Курширмат подал завещание Джумабая, представленное Рустамом.
- Н-да... - протянул Аскарали. - Здесь другая подпись. Кстати, дата весьма подозрительна. В ту пору
Джумабай уже был расстрелян большевиками. Впрочем, это можно уточнить. У Фруктового базара живут
еще несколько самаркандцев. - Аскарали с поклоном вернул бумаги муфтию. - Я рад, что молодые
друзья встретились снова на чужбине. - Впервые Аскарали повернулся к Махмуд-беку: - Ваш друг
детства очень переживал в Стамбуле, когда прочитал советскую газету.
- Какую газету? - насторожился Курширмат.
- Советскую. В ней ругали нашего Махмуд-бека.
- Верно, ругали! - подтвердил Садретдин-хан.
- Вот, вот. . Значит, я не ошибся? - обратился Аскарали к Рустаму. - Сам-то я этих газет не читаю.
- Не ошиблись, - пробормотал Рустам.
- Ну вот, значит, все и выяснилось, - улыбнулся Аскарали. - А теперь, уважаемые господа, разрешите
мне удалиться. Меня ждут дела. - Поклонившись, купец сумел ловко положить к ногам муфтия мешочек.
- Ислам-курбаши болен и живет в крайней нужде. Пусть это скромное приношение поможет продлить его
дни.
Аскарали обращался только к Садретдин-хану, но его слова услышали все.
- Похвально, похвально, мой сын, - растроганно произнес муфтий.
В мехмонхане снова воцарилось молчание: люди ждали, когда хлопнет калитка и зацокают, удаляясь,
веселые копыта.
Дервиш растирал комочки глины. Все внимательно, молча следили за этим нехитрым занятием.

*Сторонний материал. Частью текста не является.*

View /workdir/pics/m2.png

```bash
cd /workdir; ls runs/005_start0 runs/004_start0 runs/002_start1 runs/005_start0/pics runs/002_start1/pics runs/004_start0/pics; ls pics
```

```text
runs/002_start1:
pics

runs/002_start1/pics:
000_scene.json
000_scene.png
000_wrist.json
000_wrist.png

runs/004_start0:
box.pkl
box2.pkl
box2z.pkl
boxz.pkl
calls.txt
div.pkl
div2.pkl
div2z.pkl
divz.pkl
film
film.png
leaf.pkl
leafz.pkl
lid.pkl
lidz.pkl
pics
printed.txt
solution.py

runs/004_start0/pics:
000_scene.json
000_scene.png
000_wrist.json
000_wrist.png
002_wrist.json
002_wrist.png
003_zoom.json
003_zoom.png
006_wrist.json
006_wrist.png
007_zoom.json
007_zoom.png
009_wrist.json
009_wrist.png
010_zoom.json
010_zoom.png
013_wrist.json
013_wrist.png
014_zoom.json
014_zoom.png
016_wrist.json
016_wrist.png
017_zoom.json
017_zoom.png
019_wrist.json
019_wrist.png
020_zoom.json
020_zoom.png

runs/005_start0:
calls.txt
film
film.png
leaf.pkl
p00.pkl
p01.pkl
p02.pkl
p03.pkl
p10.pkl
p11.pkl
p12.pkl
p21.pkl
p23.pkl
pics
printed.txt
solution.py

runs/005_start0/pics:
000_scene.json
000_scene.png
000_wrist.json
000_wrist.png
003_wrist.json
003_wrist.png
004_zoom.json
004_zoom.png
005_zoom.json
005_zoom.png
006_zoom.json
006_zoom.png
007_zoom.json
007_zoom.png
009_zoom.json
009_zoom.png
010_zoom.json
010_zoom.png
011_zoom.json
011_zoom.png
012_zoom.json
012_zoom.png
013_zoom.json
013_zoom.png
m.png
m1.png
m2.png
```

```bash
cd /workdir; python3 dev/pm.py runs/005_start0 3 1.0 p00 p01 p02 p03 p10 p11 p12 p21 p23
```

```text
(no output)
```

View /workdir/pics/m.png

Этот дервиш был не как все. Он трижды посещал Мекку. Бездельники, которые всегда находятся в
любом караван-сарае, слушали его, раскрыв рот.
Дервиш взял щепотку приготовленной ныли и посыпал язву на лбу. Рана была свежей и, конечно,
самодельной. Дервиши умели так надрезать кожу, что создавалось впечатление, будто рана произошла
от бесконечных поклонов всевышнему.
Паломник перемежал свой рассказ фразами из корана и подробностями, которые производили
впечатление на слушателей.
- Мы вошли через Баб-эс-Салам - Ворота Спасения. Все разулись. Большое счастье пройти через эти
ворота. - Дервиш - еще здоровый, сильный человек. Сквозь дыры грязной, засаленной одежды видны
широкие мускулистые плечи. - Кто-то указал на Каабу и крикнул: «Шуф, шуф эльбейт аллах эль-харам» -
«Посмотрите, посмотрите, дом господен».
Махмуд-бек стоял, заложив руки за спину, у стены. Не пристало же ученому человеку в хорошем
халате на голой земле устраиваться рядом с погонщиками-слугами, оборванными паломниками!